QB3: Amy Pickering and you are both UC Berkeley faculty members; could you please tell us how you two approached searching for positions at the same university?

IC: Ultimately, I don’t think anyone has a good answer or a one-size-fits-all response for this question. It’s incredibly difficult to solve the ‘two-body problem.’ I didn’t think we were going to solve it, but we’ve always just been very supportive of each other, and we both love science. Careers move forward in fits and starts. If one of us had a good opportunity, we let that person charge ahead, and the other person followed suit. Luckily, we both got to a point in our careers where we were ready to start labs and were both accomplished enough to be competitive in the academic job market.

QB3: How do you juggle being two working scientists with a family?

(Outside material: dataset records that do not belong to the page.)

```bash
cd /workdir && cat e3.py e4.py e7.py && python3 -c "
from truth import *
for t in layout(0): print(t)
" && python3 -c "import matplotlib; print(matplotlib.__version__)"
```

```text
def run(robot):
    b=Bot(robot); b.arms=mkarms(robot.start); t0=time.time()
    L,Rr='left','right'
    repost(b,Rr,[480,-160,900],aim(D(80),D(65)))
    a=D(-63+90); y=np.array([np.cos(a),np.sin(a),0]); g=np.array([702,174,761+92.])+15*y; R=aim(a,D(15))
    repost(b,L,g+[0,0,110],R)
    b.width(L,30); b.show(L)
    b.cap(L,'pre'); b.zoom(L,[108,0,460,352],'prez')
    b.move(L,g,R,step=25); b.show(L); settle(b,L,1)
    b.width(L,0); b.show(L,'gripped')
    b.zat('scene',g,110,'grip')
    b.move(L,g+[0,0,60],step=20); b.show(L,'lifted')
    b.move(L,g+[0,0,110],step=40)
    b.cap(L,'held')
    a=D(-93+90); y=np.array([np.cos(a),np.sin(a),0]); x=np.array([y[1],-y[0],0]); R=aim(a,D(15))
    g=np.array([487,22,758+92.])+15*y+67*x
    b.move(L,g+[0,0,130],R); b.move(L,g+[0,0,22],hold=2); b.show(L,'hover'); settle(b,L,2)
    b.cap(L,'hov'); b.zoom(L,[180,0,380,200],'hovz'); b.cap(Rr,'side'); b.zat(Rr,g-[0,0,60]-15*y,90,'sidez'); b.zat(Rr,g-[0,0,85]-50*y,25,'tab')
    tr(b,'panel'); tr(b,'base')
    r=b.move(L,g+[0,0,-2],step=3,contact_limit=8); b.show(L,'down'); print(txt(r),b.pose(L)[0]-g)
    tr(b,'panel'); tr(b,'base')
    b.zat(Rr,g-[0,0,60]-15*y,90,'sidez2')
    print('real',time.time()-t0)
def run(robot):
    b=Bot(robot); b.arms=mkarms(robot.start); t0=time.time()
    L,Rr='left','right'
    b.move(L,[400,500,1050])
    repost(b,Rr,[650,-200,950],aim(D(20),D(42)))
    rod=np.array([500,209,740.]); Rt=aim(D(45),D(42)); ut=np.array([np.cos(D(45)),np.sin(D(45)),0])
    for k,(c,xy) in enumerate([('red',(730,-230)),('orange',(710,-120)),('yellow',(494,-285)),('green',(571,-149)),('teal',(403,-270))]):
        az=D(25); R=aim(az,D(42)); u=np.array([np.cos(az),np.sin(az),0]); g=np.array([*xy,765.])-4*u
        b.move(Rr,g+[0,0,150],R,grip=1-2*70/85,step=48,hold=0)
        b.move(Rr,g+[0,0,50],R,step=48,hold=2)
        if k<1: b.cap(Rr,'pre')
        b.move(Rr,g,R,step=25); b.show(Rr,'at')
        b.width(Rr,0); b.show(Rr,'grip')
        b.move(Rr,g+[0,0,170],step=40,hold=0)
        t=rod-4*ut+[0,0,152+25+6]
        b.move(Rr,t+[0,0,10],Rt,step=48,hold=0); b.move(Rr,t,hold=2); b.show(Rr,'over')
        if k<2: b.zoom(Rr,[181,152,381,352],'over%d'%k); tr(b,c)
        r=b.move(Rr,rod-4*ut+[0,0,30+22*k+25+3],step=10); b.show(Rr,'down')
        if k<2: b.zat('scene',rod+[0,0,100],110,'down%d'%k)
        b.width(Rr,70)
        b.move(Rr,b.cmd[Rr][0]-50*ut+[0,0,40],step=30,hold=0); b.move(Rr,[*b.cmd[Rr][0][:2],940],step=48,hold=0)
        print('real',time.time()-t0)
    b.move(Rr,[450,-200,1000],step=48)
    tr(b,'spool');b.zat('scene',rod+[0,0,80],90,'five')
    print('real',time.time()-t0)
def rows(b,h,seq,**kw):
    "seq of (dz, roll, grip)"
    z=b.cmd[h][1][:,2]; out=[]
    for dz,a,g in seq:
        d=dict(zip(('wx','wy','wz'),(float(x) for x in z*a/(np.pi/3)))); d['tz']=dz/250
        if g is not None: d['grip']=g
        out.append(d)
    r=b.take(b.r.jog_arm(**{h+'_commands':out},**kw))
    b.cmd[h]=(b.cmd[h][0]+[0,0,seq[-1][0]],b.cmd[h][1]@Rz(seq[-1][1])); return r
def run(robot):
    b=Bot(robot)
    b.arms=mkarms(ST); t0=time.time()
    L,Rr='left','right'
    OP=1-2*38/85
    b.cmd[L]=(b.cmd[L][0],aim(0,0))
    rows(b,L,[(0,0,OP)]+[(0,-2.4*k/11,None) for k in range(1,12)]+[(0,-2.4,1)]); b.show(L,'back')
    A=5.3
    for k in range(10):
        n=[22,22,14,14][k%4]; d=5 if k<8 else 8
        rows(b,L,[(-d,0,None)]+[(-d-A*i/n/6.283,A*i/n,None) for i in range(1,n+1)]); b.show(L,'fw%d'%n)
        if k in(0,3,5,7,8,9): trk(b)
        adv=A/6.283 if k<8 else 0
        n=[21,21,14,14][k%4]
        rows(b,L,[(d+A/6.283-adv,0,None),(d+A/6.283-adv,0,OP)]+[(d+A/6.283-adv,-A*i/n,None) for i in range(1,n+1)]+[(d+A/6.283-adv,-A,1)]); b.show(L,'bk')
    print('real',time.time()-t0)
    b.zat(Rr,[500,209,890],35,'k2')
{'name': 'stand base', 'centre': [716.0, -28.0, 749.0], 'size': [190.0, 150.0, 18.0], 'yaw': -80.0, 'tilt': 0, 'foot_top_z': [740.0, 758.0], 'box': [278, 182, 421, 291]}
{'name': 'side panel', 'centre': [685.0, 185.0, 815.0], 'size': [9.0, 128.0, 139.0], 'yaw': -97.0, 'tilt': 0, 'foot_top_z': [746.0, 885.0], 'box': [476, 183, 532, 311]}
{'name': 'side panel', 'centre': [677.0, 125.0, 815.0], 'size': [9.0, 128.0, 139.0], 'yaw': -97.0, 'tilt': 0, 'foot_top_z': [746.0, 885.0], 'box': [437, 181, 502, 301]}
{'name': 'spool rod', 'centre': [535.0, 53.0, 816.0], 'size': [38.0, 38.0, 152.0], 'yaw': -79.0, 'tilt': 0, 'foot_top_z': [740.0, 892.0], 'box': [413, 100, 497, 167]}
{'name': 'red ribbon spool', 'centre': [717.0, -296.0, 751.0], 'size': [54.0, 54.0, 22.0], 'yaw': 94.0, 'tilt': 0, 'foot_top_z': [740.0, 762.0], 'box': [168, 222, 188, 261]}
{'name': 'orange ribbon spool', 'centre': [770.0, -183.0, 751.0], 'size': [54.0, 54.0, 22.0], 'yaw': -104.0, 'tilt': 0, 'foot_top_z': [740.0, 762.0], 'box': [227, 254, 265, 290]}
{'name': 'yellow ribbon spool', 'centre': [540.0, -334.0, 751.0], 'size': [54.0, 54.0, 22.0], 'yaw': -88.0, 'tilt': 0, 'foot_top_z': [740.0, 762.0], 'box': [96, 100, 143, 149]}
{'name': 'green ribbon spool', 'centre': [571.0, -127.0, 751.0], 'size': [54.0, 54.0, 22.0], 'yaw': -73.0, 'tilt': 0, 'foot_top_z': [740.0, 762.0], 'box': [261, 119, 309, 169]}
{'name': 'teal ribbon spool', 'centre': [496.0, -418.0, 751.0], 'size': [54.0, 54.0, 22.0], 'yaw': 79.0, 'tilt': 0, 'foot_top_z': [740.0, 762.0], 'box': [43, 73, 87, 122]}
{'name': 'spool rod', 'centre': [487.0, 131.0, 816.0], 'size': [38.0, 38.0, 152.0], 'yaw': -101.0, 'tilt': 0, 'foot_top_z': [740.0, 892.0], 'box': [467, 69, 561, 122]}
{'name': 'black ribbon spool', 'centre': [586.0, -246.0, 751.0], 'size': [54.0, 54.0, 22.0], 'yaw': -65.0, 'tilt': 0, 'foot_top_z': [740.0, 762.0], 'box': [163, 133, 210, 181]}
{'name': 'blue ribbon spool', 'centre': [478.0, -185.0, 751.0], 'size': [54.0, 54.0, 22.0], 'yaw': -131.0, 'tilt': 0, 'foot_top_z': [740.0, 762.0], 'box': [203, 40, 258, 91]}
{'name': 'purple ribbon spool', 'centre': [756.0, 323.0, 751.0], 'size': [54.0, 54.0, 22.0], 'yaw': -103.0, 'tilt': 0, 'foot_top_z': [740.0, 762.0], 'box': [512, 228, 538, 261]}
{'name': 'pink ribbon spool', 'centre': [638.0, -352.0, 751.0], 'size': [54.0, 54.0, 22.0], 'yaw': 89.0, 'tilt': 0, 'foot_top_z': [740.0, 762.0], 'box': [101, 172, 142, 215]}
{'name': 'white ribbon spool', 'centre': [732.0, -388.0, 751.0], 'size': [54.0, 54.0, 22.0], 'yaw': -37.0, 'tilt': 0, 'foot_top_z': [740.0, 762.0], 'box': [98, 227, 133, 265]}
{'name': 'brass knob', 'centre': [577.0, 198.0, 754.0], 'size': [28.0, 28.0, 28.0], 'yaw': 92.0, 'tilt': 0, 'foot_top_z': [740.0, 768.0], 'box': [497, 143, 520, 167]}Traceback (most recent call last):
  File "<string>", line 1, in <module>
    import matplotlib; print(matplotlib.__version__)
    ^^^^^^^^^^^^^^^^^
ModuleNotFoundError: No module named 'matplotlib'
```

IC: It’s gotten easier. The hardest years were when we had little, little ones. There was a point when I postdoc, and I was bike commuting 45-60 minutes in the snow in Boston and still had to make daycare pickup. The kids have gotten older, and they’re more manageable and it’s finally easier, thank goodness. Having kids is a challenge for any career. And, again, there’s a lot of give and take that both people have to do to accommodate schedules. That’s one thing about being an academic: We travel a lot and work late, so there’s a lot of single parenting that happens.

QB3: What do you like about living in the Bay Area?

IC: The Bay Area has something for everybody. It’s hard not to find either something outdoors that you love doing, or a group of people who are interested in similar things. I play a bit of soccer. When we were out here for grad school, I climbed a lot and got outside a lot. I like being in the Bay, because we can get to the water, and we can get to the mountains. The weather here is beautiful. We can be active most of the year, which is different than the Northeast for sure.

QB3: What’s your favorite part of being a UC Berkeley faculty member?

IC: I did my PhD here, so I had an early taste of the community that Berkeley is, but I’ve been so supported by faculty in the Bioengineering Department who have made me feel incredibly welcome. I feel like my colleagues are my friends, so there’s a positive, collegial outlook that I really benefit from in the department, as well as in the larger community of scientists at Berkeley. Everyone’s passionate about science in a non-competitive way. I find that everyone is willing to help out altruistically just for the sake of doing science because they’re genuinely interested in contributing to others’ research. That’s very refreshing.